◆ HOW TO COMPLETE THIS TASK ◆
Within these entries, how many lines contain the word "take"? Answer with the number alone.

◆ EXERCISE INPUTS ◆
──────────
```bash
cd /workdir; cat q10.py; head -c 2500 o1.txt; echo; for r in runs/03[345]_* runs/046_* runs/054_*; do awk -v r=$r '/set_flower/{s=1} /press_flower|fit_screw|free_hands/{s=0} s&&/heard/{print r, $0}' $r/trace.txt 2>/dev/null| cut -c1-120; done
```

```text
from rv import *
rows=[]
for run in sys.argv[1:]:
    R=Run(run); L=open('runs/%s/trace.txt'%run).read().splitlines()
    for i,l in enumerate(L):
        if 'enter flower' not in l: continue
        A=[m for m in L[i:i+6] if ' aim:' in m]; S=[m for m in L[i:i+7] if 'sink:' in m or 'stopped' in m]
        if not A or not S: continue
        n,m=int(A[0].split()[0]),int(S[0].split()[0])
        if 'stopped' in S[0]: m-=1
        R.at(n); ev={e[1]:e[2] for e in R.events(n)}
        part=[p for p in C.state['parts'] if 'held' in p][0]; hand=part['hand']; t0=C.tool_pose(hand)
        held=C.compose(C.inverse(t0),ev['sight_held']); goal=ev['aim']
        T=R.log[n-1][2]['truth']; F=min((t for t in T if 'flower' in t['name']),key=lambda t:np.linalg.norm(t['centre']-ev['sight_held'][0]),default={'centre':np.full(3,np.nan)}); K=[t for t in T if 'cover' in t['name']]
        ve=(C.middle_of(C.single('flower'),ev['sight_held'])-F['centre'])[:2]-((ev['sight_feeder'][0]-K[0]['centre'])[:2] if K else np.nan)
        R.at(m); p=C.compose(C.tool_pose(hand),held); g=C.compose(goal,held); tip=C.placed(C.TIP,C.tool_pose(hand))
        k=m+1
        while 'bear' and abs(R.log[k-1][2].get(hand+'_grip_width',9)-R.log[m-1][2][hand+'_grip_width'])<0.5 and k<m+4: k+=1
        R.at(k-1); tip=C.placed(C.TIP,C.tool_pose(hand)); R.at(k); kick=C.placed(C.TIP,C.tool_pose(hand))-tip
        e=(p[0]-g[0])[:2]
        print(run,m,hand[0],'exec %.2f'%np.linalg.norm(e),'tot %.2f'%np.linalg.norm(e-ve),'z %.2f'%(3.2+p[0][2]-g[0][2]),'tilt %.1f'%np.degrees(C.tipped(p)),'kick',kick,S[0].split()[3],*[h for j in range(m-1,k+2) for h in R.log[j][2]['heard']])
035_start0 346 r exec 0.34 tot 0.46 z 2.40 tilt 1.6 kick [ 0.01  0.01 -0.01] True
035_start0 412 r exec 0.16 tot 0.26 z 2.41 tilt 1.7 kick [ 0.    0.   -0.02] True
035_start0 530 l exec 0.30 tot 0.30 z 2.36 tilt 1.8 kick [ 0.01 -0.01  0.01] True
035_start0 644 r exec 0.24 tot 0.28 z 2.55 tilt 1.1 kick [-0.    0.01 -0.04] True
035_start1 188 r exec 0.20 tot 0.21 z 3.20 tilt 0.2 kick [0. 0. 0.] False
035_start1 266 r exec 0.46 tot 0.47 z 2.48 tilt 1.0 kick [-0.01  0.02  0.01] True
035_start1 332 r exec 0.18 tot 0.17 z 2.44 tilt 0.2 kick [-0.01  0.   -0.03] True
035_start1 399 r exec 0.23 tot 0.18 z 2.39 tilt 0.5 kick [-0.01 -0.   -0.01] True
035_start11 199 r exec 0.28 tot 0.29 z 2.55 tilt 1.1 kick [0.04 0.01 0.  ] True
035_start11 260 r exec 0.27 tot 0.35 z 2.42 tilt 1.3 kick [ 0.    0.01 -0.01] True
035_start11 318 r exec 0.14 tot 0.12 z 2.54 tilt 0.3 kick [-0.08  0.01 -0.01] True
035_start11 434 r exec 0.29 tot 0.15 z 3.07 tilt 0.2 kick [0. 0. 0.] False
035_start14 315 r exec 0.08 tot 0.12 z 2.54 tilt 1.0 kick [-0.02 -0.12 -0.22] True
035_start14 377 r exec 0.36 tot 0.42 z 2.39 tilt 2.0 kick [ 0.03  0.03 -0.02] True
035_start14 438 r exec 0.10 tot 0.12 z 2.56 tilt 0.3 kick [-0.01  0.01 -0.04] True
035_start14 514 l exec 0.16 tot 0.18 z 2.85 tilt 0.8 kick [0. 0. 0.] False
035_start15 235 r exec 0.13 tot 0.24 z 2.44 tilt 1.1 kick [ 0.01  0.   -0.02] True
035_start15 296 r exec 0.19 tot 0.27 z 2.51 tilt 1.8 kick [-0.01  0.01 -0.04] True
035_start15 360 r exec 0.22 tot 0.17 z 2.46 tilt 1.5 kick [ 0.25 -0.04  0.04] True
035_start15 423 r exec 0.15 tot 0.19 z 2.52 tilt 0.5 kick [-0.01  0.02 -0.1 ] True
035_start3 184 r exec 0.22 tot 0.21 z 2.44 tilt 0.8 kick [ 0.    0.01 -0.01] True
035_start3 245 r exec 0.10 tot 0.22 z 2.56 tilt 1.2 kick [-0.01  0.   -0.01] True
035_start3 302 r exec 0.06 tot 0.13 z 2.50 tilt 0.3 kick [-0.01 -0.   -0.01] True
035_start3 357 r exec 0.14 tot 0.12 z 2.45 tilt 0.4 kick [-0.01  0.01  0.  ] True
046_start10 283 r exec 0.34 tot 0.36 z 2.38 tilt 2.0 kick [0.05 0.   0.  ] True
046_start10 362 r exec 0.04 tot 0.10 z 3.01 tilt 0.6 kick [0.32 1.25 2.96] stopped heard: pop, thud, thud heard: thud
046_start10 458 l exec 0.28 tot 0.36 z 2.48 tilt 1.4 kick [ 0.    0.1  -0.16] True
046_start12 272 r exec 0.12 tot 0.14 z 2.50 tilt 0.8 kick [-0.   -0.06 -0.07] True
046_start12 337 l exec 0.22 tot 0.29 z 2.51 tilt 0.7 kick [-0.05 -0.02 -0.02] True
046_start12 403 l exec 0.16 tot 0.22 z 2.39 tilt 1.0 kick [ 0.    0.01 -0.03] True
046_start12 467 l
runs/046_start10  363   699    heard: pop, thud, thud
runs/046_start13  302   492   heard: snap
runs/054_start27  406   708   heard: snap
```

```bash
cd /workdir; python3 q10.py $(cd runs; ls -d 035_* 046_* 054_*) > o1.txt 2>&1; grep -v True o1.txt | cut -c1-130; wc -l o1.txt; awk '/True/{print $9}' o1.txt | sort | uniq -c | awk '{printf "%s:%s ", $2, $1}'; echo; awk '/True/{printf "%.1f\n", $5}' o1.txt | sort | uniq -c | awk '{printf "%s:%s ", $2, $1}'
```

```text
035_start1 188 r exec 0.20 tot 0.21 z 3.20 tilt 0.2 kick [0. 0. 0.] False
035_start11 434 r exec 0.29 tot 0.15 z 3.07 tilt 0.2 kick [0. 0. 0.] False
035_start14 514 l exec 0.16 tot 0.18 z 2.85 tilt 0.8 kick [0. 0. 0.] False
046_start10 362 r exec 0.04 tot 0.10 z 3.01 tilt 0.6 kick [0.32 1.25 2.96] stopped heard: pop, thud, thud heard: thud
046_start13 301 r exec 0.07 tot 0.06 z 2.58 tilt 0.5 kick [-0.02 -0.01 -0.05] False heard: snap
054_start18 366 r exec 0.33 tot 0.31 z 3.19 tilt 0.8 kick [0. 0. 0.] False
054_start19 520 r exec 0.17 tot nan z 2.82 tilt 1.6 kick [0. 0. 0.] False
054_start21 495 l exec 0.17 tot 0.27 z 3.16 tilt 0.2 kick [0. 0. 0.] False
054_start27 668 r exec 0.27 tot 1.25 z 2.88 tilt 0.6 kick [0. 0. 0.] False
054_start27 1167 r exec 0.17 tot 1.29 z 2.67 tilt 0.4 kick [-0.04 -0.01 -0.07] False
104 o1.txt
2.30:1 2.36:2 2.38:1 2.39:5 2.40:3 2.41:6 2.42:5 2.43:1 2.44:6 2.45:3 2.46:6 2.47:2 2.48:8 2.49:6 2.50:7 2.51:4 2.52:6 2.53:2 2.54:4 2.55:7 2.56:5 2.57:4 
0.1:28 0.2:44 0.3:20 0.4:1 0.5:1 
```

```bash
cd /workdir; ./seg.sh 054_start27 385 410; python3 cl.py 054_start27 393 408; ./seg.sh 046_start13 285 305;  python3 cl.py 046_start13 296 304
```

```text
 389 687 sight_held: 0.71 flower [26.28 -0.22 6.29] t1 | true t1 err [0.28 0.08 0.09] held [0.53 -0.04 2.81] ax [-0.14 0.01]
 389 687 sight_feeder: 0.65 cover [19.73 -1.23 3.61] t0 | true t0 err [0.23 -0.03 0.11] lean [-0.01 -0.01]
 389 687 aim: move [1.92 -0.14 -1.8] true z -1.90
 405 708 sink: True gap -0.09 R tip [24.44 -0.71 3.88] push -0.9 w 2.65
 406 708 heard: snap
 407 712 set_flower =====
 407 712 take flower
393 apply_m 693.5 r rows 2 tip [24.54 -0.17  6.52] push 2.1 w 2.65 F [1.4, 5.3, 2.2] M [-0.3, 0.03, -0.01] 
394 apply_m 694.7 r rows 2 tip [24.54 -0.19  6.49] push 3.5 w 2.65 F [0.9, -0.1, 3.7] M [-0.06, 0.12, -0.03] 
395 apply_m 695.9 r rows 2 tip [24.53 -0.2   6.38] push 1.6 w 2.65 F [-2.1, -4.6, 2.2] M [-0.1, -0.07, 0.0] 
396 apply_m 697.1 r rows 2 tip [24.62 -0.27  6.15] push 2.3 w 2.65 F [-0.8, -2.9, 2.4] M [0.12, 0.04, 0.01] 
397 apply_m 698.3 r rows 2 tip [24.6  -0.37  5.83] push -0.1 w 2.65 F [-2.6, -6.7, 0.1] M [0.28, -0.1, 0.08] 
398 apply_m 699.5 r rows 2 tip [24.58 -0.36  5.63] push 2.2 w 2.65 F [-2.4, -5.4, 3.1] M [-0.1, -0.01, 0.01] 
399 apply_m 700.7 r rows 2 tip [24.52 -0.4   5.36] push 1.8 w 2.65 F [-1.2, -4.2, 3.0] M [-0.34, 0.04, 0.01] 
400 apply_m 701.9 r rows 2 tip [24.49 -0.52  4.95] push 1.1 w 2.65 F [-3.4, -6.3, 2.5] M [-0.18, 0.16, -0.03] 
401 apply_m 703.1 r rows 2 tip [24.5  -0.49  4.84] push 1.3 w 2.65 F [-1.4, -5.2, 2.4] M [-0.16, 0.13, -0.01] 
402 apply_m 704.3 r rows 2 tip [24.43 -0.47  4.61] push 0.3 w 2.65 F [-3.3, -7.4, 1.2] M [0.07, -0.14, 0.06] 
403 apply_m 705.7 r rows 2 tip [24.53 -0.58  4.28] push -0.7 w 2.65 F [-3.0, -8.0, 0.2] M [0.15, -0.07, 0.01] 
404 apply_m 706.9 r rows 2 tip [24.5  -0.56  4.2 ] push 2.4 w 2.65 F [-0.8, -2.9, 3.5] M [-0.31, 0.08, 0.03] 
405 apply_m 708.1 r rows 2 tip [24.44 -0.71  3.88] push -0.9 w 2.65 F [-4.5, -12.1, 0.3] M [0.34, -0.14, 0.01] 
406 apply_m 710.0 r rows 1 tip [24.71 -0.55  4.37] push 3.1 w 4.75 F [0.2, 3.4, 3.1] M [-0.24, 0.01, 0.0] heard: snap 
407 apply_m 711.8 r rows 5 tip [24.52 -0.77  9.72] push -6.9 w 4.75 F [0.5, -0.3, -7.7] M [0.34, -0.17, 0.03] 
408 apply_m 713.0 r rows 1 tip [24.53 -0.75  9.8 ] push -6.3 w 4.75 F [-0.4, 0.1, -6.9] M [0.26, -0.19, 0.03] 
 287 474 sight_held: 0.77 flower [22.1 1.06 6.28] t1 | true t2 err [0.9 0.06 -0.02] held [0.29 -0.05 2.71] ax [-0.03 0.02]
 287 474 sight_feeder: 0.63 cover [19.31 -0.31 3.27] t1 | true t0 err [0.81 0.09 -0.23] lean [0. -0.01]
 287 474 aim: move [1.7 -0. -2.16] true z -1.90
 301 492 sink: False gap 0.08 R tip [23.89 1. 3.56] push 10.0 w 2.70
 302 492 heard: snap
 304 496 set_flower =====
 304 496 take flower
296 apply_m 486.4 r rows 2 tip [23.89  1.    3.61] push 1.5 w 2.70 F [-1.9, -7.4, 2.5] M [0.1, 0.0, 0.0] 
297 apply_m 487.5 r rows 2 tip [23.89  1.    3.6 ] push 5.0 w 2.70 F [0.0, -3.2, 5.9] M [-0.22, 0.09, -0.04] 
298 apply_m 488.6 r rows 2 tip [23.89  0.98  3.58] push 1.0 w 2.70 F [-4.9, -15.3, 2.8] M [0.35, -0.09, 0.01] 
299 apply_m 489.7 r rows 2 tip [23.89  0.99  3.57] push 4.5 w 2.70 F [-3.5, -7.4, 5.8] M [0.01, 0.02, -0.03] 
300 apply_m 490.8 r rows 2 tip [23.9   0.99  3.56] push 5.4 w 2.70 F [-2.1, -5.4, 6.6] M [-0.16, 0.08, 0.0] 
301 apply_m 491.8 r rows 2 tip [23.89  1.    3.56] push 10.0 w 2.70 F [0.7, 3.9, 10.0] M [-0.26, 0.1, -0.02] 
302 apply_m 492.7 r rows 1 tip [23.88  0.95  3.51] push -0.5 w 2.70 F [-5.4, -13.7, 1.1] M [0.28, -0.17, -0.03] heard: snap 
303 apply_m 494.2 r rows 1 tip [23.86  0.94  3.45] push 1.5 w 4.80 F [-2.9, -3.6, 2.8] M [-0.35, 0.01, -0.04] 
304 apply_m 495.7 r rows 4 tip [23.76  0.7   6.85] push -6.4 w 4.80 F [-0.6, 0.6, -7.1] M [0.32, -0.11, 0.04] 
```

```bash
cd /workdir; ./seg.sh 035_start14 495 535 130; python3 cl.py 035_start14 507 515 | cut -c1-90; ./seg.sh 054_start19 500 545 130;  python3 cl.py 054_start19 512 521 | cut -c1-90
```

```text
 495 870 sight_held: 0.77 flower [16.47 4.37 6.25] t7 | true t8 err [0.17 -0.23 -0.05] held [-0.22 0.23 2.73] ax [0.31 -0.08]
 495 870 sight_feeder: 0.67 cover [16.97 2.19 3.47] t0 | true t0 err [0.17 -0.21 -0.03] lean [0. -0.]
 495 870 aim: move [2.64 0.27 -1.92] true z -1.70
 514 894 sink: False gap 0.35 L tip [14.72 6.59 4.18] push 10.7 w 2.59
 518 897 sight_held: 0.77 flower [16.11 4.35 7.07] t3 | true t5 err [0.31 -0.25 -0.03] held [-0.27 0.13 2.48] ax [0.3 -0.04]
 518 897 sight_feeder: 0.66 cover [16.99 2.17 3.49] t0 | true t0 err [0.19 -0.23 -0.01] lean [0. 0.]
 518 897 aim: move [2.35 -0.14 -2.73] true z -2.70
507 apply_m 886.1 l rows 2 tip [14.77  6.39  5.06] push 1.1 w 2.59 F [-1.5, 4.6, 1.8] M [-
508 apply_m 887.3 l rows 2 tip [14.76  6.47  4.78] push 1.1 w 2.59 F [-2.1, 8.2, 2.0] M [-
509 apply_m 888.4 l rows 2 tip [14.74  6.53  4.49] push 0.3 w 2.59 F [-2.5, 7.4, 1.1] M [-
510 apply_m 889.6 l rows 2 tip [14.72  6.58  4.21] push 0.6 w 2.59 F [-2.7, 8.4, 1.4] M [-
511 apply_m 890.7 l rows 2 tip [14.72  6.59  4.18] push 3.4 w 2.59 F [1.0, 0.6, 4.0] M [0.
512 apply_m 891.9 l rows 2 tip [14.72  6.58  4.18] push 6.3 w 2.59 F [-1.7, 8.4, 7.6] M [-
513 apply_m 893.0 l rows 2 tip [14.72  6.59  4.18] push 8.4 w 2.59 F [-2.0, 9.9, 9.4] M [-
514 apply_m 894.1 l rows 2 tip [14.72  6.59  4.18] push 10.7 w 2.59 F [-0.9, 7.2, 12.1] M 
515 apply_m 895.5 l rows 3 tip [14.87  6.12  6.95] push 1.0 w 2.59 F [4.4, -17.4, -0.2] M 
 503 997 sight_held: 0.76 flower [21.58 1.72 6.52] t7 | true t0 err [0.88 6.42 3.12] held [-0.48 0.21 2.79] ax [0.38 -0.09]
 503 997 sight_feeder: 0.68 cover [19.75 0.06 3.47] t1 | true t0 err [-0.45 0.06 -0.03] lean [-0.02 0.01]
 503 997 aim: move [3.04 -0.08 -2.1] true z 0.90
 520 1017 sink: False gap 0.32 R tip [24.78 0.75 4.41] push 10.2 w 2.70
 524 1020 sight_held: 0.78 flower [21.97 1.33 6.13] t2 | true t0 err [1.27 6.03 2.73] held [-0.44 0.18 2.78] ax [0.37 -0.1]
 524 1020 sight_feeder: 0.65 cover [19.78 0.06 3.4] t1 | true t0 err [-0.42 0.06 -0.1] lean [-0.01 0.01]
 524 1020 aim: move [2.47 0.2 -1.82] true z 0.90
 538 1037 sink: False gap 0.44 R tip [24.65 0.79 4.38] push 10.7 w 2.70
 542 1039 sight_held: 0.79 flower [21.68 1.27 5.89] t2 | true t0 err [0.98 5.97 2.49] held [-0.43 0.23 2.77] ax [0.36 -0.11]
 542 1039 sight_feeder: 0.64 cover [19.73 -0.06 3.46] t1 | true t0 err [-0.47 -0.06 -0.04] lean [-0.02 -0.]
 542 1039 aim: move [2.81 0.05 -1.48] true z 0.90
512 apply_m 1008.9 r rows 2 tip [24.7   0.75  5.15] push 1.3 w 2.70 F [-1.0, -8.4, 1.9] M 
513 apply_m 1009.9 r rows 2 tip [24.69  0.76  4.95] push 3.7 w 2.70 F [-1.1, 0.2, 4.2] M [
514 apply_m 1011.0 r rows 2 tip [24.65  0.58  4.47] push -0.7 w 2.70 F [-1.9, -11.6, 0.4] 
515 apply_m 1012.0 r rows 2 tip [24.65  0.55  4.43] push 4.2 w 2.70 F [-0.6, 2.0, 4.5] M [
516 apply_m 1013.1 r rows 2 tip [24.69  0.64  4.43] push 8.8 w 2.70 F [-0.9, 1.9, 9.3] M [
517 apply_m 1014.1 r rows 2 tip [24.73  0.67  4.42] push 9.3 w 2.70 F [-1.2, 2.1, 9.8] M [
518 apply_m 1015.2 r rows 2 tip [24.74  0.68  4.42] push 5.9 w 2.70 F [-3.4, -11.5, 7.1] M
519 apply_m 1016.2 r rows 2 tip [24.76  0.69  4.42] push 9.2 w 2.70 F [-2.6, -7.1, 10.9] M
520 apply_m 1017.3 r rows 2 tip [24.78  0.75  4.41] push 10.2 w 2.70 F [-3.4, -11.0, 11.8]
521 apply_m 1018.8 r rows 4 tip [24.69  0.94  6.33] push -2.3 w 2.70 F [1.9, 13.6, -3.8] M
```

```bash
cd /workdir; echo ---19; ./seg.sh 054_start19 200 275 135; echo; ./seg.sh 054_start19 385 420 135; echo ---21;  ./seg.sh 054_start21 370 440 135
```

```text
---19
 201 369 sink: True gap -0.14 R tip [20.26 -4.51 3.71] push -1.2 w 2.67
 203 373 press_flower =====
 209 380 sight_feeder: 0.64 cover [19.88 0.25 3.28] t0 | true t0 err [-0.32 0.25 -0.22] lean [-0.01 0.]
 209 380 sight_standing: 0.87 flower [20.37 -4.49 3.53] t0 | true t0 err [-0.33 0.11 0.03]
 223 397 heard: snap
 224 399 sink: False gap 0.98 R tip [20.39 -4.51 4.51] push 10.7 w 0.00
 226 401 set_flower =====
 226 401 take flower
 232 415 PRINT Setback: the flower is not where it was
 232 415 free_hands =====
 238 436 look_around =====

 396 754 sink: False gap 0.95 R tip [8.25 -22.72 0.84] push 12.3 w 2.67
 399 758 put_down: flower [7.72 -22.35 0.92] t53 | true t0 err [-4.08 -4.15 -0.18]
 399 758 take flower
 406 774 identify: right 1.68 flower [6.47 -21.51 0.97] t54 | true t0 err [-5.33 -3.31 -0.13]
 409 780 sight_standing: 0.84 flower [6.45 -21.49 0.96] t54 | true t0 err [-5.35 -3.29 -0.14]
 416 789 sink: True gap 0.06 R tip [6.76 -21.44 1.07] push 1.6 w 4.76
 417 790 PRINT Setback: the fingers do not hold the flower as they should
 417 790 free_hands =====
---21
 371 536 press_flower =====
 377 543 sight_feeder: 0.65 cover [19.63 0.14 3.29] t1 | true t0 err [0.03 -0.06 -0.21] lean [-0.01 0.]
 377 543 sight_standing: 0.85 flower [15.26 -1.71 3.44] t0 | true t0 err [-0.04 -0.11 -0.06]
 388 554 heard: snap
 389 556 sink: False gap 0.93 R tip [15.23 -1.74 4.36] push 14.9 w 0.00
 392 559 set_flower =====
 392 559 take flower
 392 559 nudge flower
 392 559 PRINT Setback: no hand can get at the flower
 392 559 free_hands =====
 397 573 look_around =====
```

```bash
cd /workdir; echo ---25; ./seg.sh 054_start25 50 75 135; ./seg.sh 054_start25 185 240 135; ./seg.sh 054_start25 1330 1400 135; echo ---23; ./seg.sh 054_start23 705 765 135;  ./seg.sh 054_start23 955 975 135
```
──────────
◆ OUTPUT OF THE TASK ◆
5